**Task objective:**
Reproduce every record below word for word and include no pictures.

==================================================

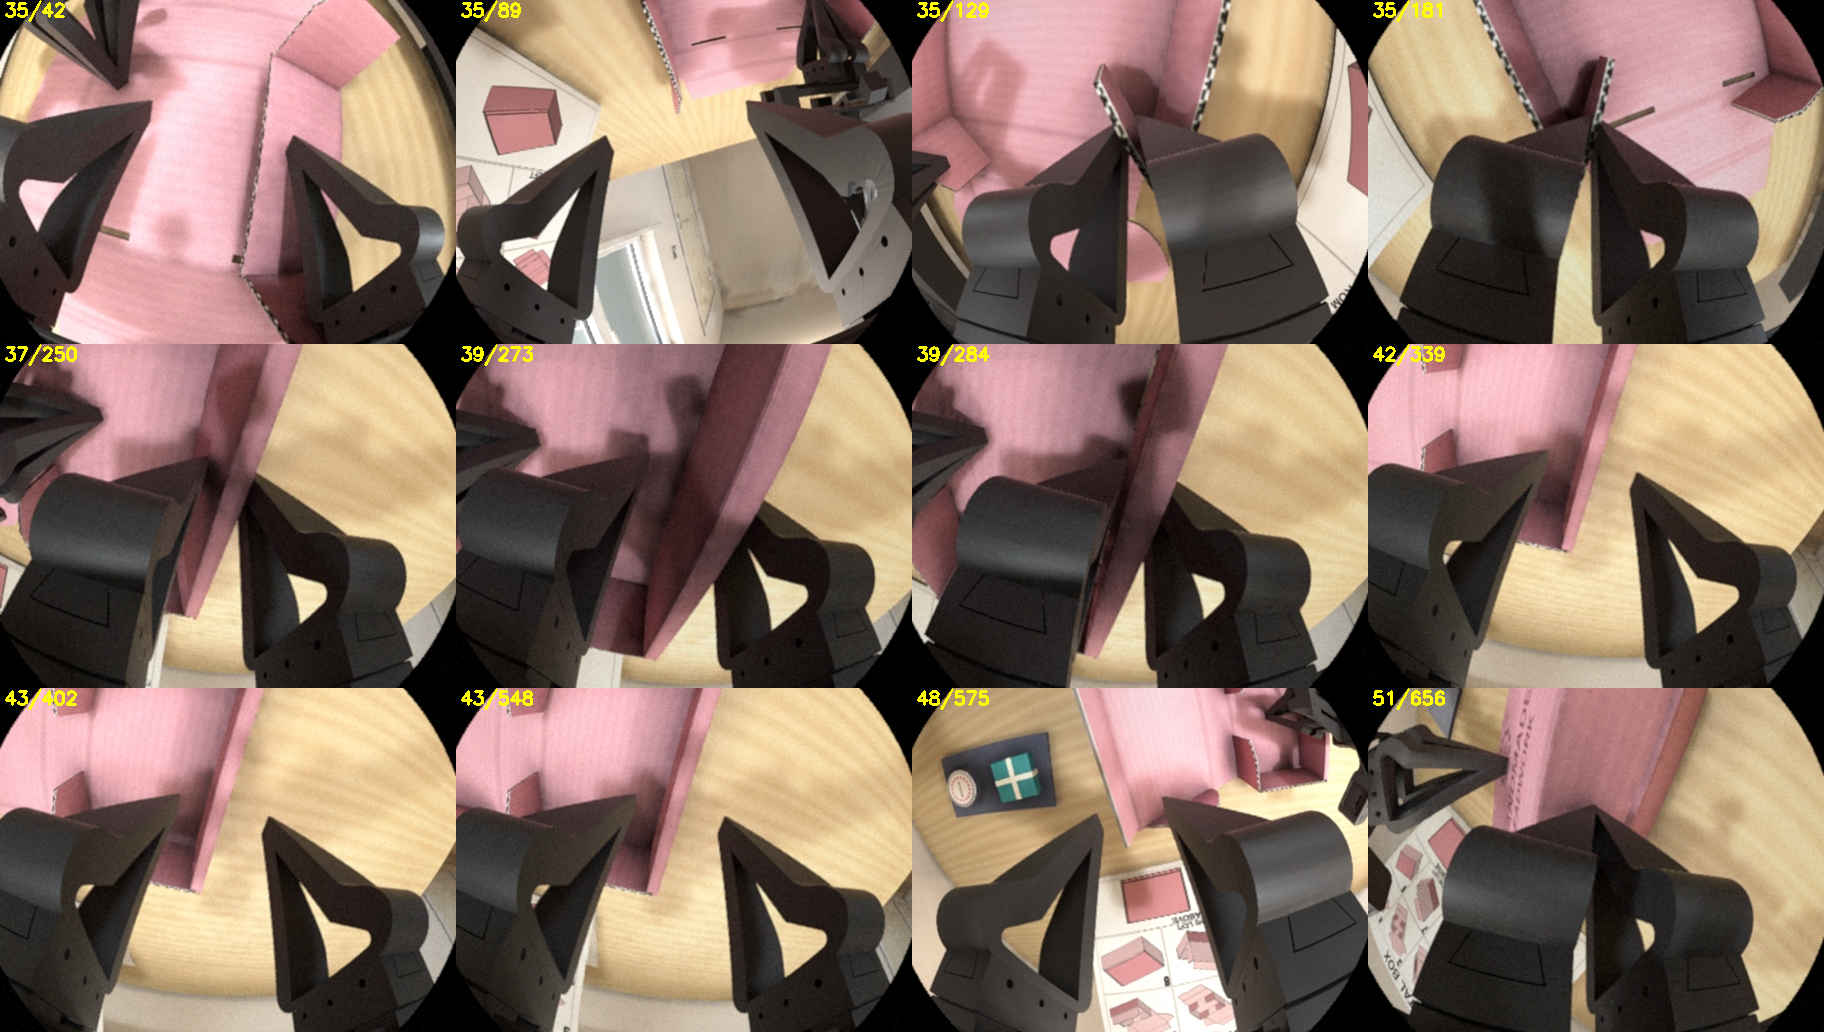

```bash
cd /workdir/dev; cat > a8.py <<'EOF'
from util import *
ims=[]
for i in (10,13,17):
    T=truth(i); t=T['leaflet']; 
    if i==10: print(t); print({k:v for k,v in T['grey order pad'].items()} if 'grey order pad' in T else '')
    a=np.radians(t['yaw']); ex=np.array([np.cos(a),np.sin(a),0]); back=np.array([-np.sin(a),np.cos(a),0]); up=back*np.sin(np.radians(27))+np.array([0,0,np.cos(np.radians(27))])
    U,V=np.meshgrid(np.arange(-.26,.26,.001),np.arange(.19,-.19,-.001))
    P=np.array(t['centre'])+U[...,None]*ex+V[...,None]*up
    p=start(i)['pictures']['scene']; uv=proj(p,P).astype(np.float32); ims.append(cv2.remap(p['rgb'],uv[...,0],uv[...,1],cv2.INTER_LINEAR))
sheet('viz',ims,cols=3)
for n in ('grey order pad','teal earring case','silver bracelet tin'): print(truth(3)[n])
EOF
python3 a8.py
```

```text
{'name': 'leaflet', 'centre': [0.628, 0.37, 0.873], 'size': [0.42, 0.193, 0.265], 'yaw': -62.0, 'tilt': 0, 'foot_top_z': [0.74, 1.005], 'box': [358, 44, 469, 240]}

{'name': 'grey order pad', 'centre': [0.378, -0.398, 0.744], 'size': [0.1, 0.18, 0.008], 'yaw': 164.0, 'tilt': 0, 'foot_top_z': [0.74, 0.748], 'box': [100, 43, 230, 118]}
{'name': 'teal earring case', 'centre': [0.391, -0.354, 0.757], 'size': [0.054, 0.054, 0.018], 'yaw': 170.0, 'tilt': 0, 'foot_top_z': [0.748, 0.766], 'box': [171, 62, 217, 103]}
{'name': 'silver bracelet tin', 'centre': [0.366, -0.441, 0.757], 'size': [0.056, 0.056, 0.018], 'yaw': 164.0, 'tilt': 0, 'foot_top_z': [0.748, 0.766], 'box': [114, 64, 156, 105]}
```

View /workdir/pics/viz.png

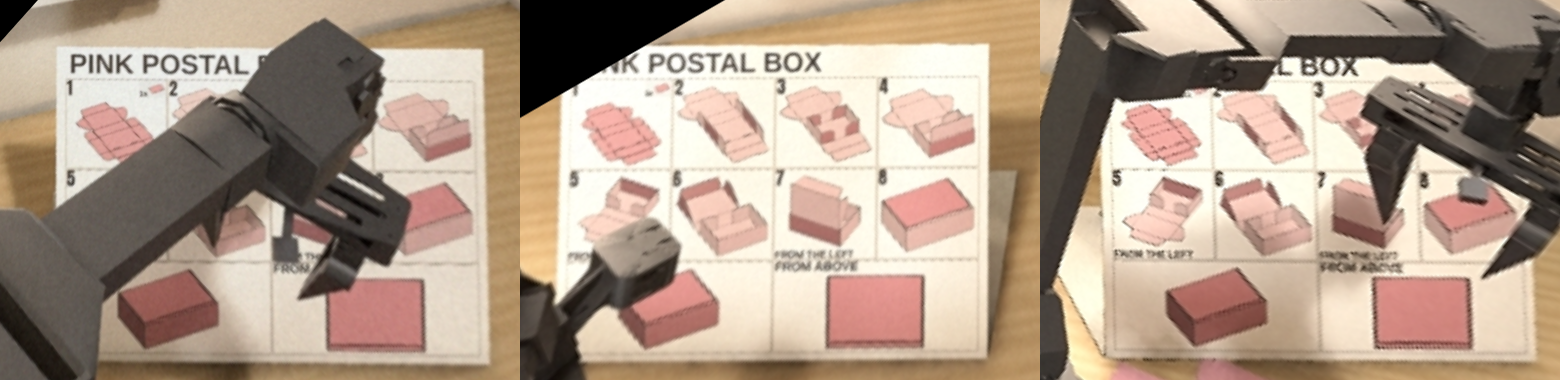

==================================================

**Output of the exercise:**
```bash
cd /workdir/dev; cat > a8.py <<'EOF'
from util import *
ims=[]
for i in (10,13,17):
    T=truth(i); t=T['leaflet']; 
    if i==10: print(t); print({k:v for k,v in T['grey order pad'].items()} if 'grey order pad' in T else '')
    a=np.radians(t['yaw']); ex=np.array([np.cos(a),np.sin(a),0]); back=np.array([-np.sin(a),np.cos(a),0]); up=back*np.sin(np.radians(27))+np.array([0,0,np.cos(np.radians(27))])
    U,V=np.meshgrid(np.arange(-.26,.26,.001),np.arange(.19,-.19,-.001))
    P=np.array(t['centre'])+U[...,None]*ex+V[...,None]*up
    p=start(i)['pictures']['scene']; uv=proj(p,P).astype(np.float32); ims.append(cv2.remap(p['rgb'],uv[...,0],uv[...,1],cv2.INTER_LINEAR))
sheet('viz',ims,cols=3)
for n in ('grey order pad','teal earring case','silver bracelet tin'): print(truth(3)[n])
EOF
python3 a8.py
```

```text
{'name': 'leaflet', 'centre': [0.628, 0.37, 0.873], 'size': [0.42, 0.193, 0.265], 'yaw': -62.0, 'tilt': 0, 'foot_top_z': [0.74, 1.005], 'box': [358, 44, 469, 240]}

{'name': 'grey order pad', 'centre': [0.378, -0.398, 0.744], 'size': [0.1, 0.18, 0.008], 'yaw': 164.0, 'tilt': 0, 'foot_top_z': [0.74, 0.748], 'box': [100, 43, 230, 118]}
{'name': 'teal earring case', 'centre': [0.391, -0.354, 0.757], 'size': [0.054, 0.054, 0.018], 'yaw': 170.0, 'tilt': 0, 'foot_top_z': [0.748, 0.766], 'box': [171, 62, 217, 103]}
{'name': 'silver bracelet tin', 'centre': [0.366, -0.441, 0.757], 'size': [0.056, 0.056, 0.018], 'yaw': 164.0, 'tilt': 0, 'foot_top_z': [0.748, 0.766], 'box': [114, 64, 156, 105]}
```

View /workdir/pics/viz.png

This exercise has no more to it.